The Trotskyists ask why did this take place at the trial of the Social Revolutionists in 1922, and why was there so much speed and’ secrecy in the case of the 117 in January, 1935. The answer is obvious. A mass trial would have shown that there were no Czarist generals, no British agents, no high-priced saboteurs on trial, but plain workers and former members of the Communist Party. The mass trial would have brought out the fact that the Soviets were no longer organs of proletarian democracy, that the Trade Unions were merely organs of State oppression and not defensive organizations of the working-class, that the Communist Party existed in name only as a mask for an insufferable bureaucratic despotism. The mass trial would have demonstrated the bankruptcy of Communism in Russia and the desperate insolvency of the Communist International. A mass trial in open Court, under the glare of full publicity would have evoked proletarian sympathy for the persons accused, and hatred for the masqueraders who were prosecuting and judging.
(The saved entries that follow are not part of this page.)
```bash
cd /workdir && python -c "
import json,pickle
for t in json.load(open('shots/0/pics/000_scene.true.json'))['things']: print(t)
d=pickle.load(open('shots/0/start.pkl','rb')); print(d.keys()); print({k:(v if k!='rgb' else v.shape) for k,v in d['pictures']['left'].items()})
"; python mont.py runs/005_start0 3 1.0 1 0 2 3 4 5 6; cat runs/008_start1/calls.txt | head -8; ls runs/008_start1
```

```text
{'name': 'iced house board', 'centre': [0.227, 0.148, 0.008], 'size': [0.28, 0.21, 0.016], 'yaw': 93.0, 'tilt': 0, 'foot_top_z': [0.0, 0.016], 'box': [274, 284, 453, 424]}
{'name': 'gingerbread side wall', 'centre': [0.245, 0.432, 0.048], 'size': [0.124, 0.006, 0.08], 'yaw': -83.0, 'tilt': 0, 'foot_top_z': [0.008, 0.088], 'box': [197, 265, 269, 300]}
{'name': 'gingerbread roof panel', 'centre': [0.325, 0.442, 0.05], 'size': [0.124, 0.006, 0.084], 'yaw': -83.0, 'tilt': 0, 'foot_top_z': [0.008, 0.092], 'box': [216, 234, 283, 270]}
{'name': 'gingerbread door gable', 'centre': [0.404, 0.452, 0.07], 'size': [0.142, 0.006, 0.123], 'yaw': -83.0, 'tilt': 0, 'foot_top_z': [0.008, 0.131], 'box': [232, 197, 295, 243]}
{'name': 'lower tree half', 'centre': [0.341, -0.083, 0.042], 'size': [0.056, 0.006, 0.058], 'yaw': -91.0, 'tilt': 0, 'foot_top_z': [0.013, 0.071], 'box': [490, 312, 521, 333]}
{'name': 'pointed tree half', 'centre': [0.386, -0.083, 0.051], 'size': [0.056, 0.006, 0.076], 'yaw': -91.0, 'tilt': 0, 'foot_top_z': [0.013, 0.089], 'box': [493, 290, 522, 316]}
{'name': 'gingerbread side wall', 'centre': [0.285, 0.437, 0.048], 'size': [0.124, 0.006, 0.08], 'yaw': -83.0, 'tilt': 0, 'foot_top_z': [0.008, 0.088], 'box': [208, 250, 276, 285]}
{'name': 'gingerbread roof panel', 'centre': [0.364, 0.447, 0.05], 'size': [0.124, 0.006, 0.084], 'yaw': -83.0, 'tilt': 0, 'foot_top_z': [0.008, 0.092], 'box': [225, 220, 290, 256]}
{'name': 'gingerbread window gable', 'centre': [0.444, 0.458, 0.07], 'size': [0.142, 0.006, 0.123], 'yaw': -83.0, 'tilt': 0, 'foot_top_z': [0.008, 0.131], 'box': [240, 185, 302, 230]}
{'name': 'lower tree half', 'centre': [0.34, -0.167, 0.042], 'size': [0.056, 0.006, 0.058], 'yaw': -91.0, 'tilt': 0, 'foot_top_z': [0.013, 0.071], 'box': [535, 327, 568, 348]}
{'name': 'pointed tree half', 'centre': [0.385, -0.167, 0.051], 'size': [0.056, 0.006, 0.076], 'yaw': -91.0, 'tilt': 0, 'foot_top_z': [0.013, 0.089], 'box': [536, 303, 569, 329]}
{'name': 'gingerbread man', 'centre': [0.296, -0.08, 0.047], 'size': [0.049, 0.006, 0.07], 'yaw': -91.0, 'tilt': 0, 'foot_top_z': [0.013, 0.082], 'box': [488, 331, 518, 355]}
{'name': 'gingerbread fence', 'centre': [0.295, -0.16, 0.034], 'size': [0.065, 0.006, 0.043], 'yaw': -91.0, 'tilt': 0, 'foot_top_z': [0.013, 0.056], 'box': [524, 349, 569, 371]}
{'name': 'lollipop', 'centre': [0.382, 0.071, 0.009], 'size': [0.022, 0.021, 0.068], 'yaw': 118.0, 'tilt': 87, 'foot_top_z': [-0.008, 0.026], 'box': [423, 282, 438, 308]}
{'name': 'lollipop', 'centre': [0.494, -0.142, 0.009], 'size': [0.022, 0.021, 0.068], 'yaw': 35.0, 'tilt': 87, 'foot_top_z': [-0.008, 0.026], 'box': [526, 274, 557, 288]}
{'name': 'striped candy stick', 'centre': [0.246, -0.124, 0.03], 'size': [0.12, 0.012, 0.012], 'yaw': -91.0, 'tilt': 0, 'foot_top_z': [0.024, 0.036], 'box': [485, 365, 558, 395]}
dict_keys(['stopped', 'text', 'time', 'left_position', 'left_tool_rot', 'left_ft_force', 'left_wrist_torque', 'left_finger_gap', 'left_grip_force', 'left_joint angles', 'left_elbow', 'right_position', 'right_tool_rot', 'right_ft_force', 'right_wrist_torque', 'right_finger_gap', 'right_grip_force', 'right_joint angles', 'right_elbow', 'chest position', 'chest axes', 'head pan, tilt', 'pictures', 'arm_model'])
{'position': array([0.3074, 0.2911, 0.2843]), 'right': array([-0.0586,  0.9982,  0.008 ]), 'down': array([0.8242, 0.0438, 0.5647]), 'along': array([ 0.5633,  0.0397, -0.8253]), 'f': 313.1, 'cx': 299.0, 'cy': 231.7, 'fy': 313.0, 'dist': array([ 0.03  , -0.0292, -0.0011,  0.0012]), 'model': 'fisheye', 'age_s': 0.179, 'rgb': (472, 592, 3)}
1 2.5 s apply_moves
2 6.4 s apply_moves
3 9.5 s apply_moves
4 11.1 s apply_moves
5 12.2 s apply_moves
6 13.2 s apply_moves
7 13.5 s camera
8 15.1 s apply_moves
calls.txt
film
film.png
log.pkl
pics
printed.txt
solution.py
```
All this is perfectly true, but a further deduction follows : which is, that whilst the Soviet Republic publicly tried the Social Revolutionists in 1922, it secretly condemned the Anti-Parliamentarians and the Anarchists. Might we not therefore draw a parallel between the secret condemnations of 1922 and the secret condemnations of 1935? And if that is so might we not say that Leninism lead to Stalinism ?
When one considers that the existing Communist Party has one sole purpose, the unprincipled defense of the present government of the Soviet Republic, and that its official foreign policy is destined to secure recognition of that government by all the capitalist nations of the earth, one understands that the existing Communist Party of the Soviet Union stands not for Communism either in Russia or outside, but for the stabilization of capitalism throughout the world. Which only goes to show that Soviet Russia is not, and never was, the Socialist Fatherland.